Florida legislator accuses fellow lawmaker of bullying
ORLANDO, Fla. (AP) — A South Florida lawmaker has accused a fellow Democratic legislator of bullying her at a meeting of party leaders, but the other lawmaker says the exchange was being mischaracterized.
Florida Rep. Anika Omphroy on Monday wrote a letter to the Florida House speaker saying that Rep. Carlos Guillermo Smith lashed out at her with "verbal assaults" at the meeting of Democratic leaders at an Orlando hotel last weekend.
"Representative Guillermo Smith's behavior was a show of dominance over me as a woman," Omphroy wrote in the letter to Jose Oliva, the Republican House speaker, who referred the matter for an investigation. "No woman should suffer mental anguish or emotional distress from anyone, regardless of the abuser's political affiliation, race or sexuality."

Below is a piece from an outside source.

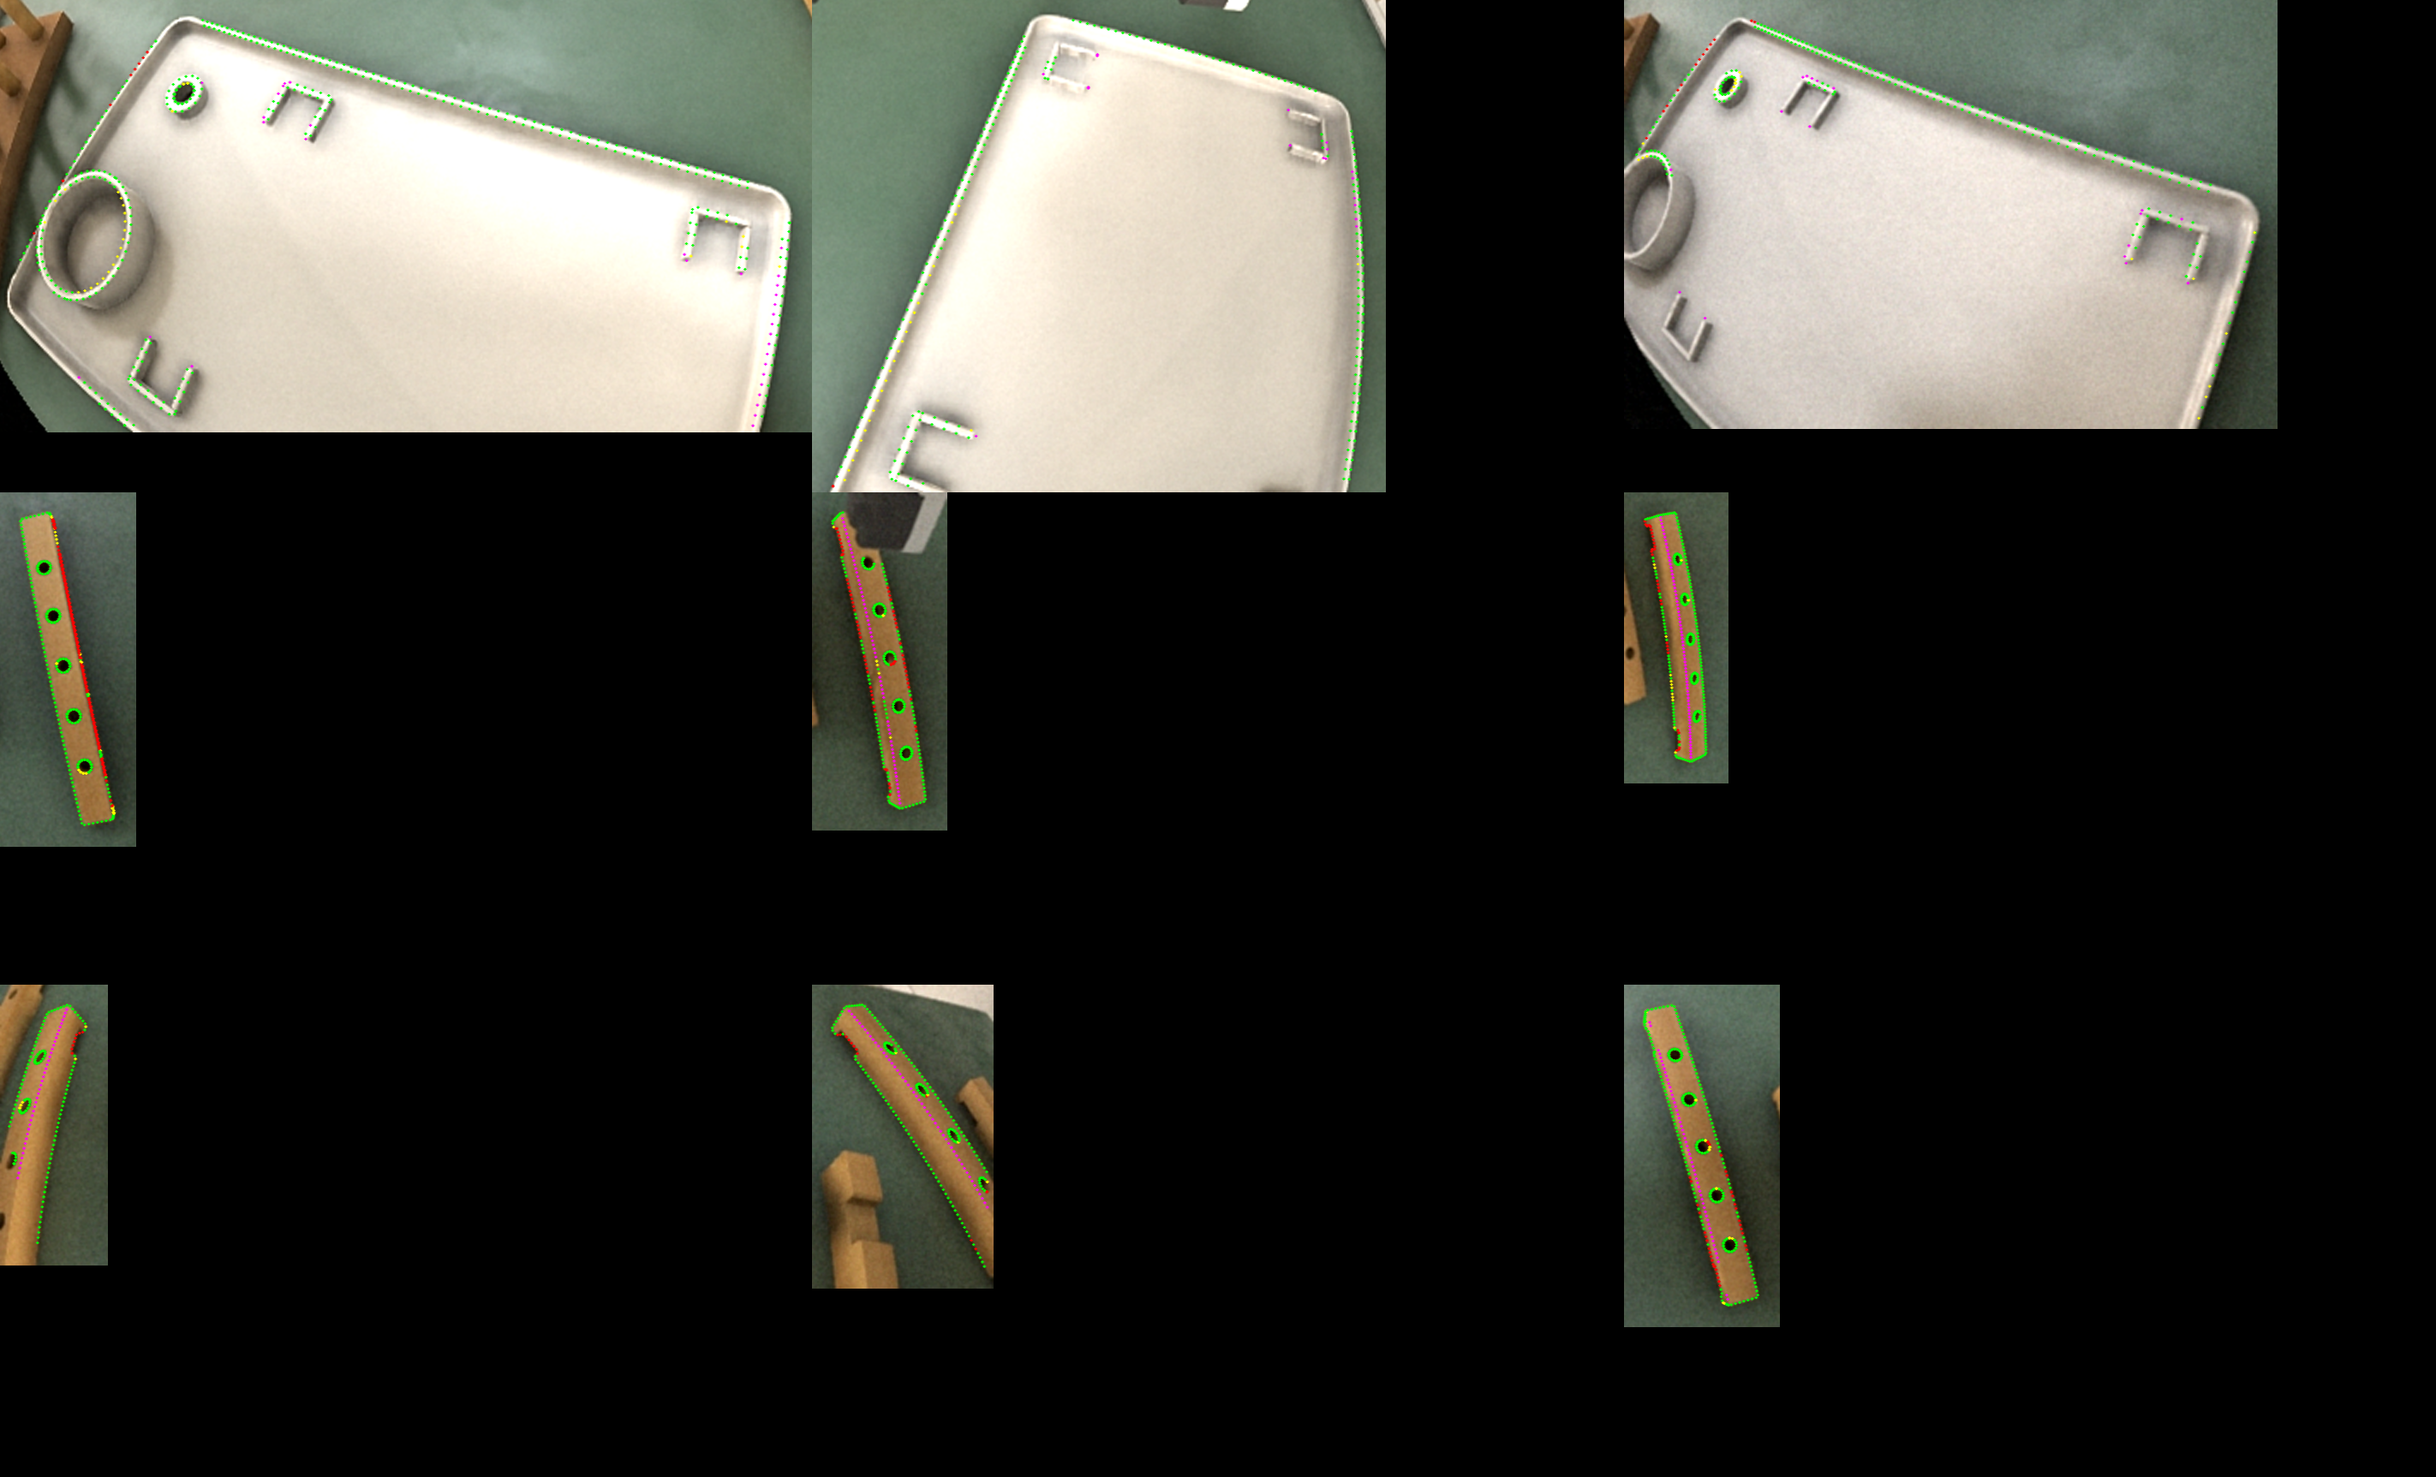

Smith, who is gay, tweeted that the details in Omphroy's letter are false. The central Florida lawmaker said they had a tense conversation, but he is stunned and confused by her letter.
"I walked away from the exchange, which happened in a public space in front of multiple elected officials with a completely different understanding, which is why I was stunned and confused by her letter," said Smith, who added he has reached out to Omphroy and the speaker in an effort to start a dialogue. "I respect her + care about how we talk about these important issues together as colleagues."
Asked in a text to elaborate on Tuesday, Smith referred to his statement on Twitter. Omphroy didn't respond to a call and email to her office.
It is unusual for a Florida House member to file a complaint with leadership against a member of the same party, and it is particularly unusual because the dispute arose at a political event that had nothing to do with official House business.
A witness, Rep. Anna Eskamani, said Tuesday that the encounter happened after Omphroy spoke out against a resolution encouraging broader financial disclosures.
Rep. Omphroy spoke in opposition to the resolution and she said she was speaking "on behalf of the House," said Eskamani, a central Florida lawmaker who is friends with Smith.
The reference to speaking for the House confused other lawmakers, so Smith went over to Omphroy who was sitting a few tables away. He kneeled so he could be at eye level and "there was no aggression that could be seen from afar," said Eskamnai, who was sitting several tables away from the exchange.
Brendan Farrington in Tallahassee contributed to this report.